The FDA through its requirements, the manufacturers in response to the FDA,  and clinicians through their marketing have created the false picture that a 95% healing rate is achievable in the real world. That is only true if you exclude the majority of the Medicare beneficiaries with wounds. We’ve created an imaginary little village of happy wounds that heal. And it it’s totally fake. The majority of patients in wound centers have “nameless” wound probably caused by a major co-morbid disease. These patients have a high prevalence of the diseases Medicare fears most in terms of cost.  Nearly every RCT that has ever been performed in wound care has excluded these diseases – for a reason. If these patients are going to have access to wound care services in the future, it will have to be part of a chronic care reimbursement model, not in an episode based model. In fact, I think the wound center needs a Wound Team Coordinator just like Transplant Clinics. But, currently we are headed down the “episode of care” pathway, pretending it is actually going to work. For most patients, it isn’t.

This is a photo taken at 2 PM a few hours before Hurricane Harvey turned the 4th largest city in the USA into an island. There are people still driving south. I understand why. If there’s one thing I’ve learned over the past ten years, it’s that people believe what they want to believe, no matter what data you show them.

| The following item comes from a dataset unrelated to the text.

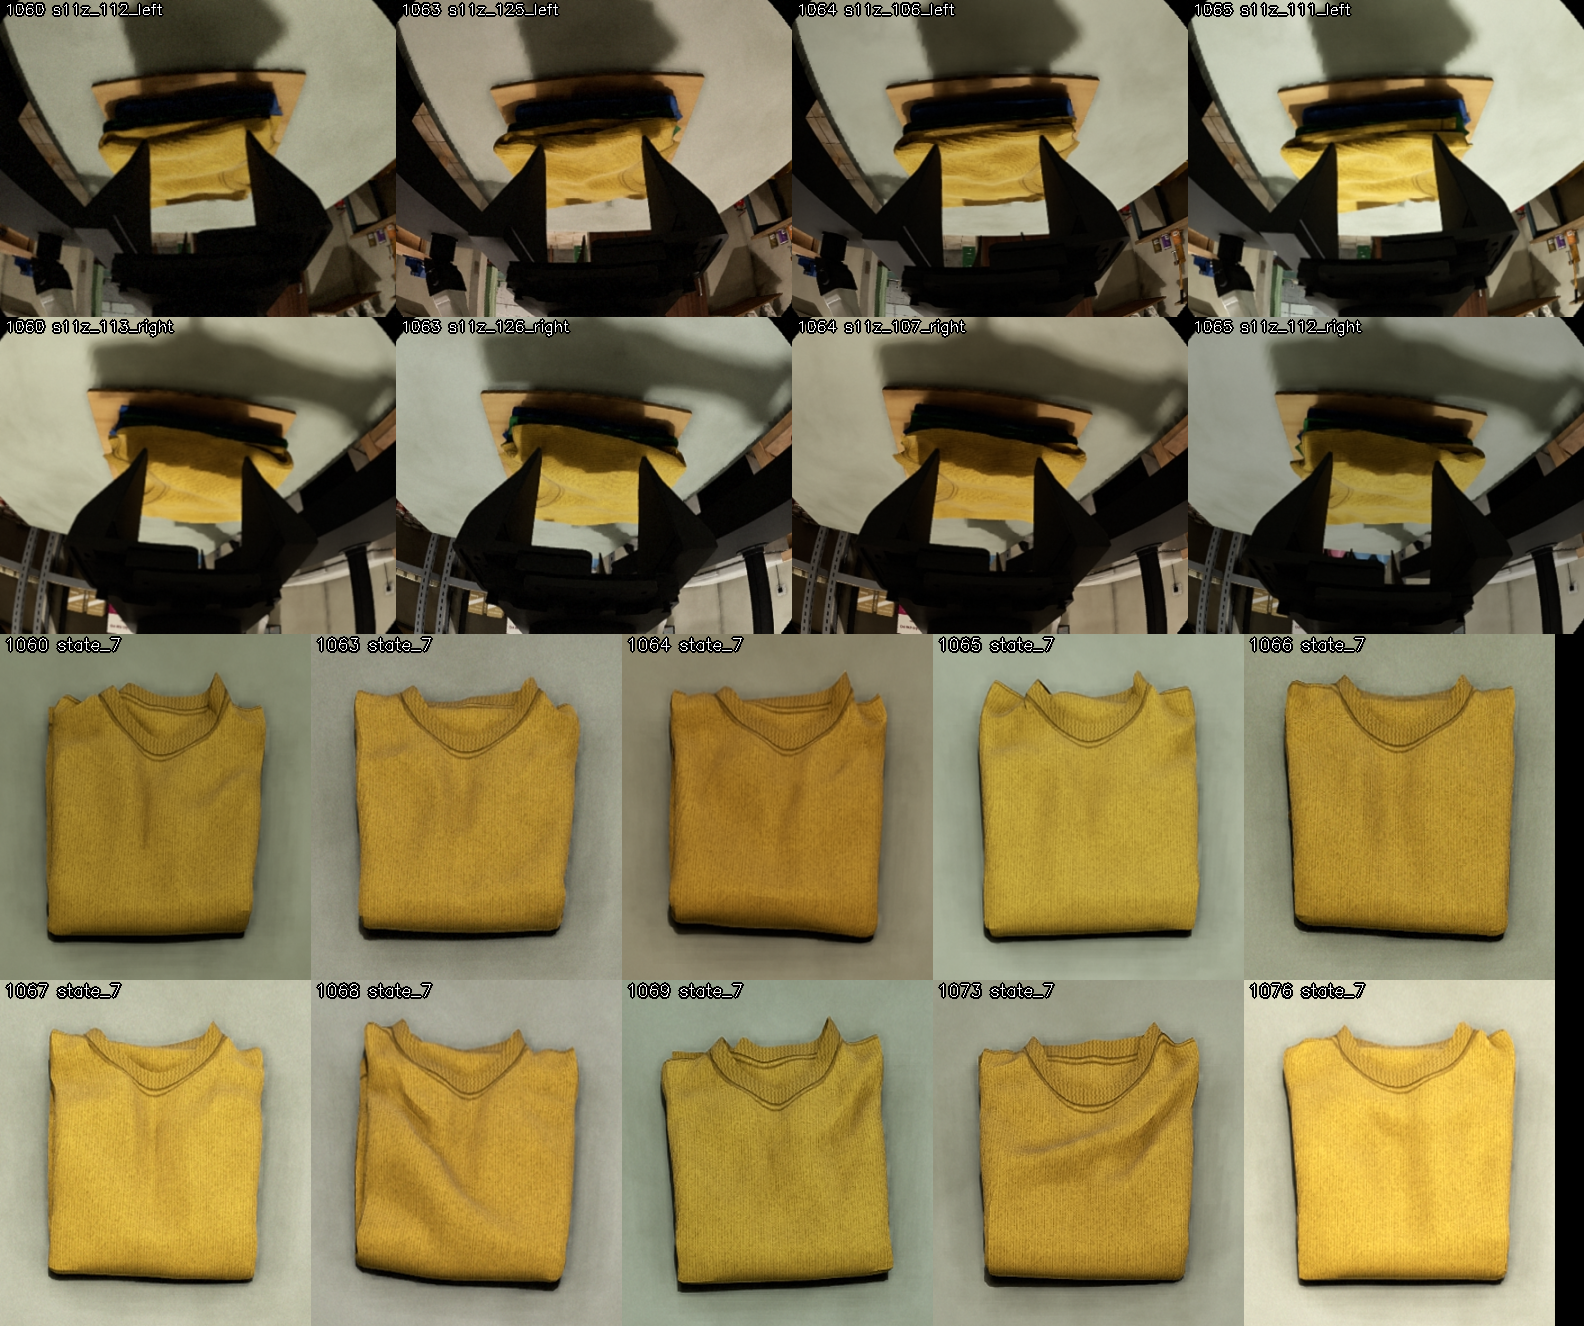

Serena TE, Fife CE, Eckert KA, Yaakov RA, Carter MJ. A New Approach to Clinical Research: Integrating Clinical Care, Quality Reporting, and Research Using a Wound Care Network-based Learning Healthcare System. Wound Repair Regen. 2017 Apr 17. doi: 10.1111/wrr.12538
Nussbaum SR, Carter MJ, Fife CE, DaVanzo J, Haught R, Nusgart M, Cartwright D. An Economic Evaluation of the Impact, Cost, and Medicare Policy Implications of Chronic Nonhealing Wounds Value Health. 21(1): 27-32, 2017.